Once these gradients are calculated, the job of the optimization algorithm will start. We have selected the basic gradient descent as our optimization algorithm; let’s see how it will use these gradients. The Pseudo code for the gradient descent algorithm is:
repeat until convergence {
for all i:
θ1i = θ1 - α * ∂J/∂θ1i
for all i:
θ2i = θ2i - α * ∂J/∂θ2i
}
In the update part of the equation, θ1-α * ∂J/∂θ1i, gradient helps optimization algorithms to decide whether to increase or decrease parameters. If the gradient is +ve, θ will be reduced to achieve the minimum of the cost function.
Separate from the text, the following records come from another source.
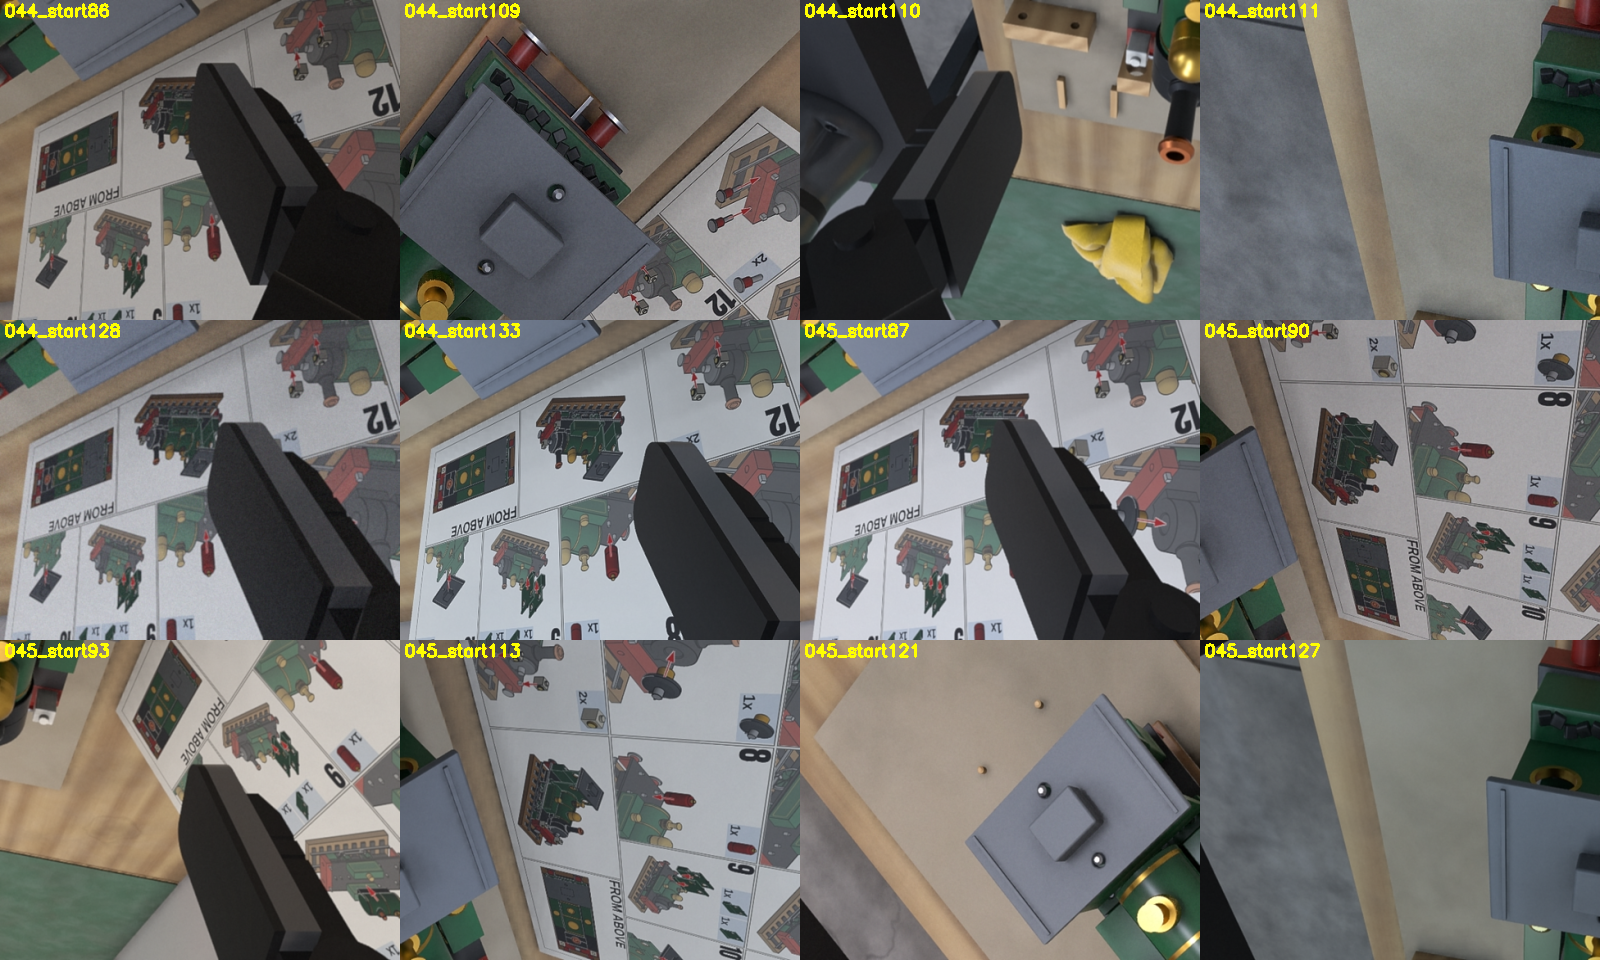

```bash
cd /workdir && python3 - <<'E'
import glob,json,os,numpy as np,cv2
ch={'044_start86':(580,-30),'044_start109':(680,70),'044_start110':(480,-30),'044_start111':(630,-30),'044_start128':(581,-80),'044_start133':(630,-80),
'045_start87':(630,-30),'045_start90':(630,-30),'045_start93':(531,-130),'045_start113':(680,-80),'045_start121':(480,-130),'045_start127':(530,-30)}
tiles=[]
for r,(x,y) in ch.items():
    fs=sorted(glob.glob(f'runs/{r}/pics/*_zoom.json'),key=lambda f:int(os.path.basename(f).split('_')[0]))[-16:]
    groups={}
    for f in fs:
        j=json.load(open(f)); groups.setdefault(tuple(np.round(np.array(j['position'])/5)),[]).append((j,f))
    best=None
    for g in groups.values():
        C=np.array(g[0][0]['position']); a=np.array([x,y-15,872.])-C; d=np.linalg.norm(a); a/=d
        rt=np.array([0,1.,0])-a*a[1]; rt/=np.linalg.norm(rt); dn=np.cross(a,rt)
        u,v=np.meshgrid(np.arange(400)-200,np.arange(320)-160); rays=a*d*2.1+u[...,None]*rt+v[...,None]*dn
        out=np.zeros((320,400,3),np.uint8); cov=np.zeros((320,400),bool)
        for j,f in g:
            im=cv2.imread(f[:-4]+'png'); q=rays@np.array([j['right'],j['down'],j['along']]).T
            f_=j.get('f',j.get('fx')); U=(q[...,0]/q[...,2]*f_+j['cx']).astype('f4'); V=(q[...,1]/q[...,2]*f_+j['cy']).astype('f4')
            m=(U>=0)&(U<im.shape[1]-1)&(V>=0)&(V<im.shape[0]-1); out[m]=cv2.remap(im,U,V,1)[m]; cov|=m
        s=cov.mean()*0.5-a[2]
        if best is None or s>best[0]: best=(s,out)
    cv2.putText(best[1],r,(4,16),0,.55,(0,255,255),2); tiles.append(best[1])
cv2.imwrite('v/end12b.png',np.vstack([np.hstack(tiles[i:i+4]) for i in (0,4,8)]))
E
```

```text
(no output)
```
Similarly, if the gradient is -ve, θ will be increased to achieve a minimum of the cost function.
That’s it for this blog, and we hope you enjoyed the article.
Backpropagation or backward propagation is a step in neural networks that gets executed only at the time of training and is responsible for calculating the gradients of the cost function with respect to the learnable parameters. It is considered one of the most important and renowned topics in ANN, which we discussed in this blog. In the last, we also saw the application of the chain rule in backpropagation to compute gradients. If you are reading this, we hope you enjoyed the article.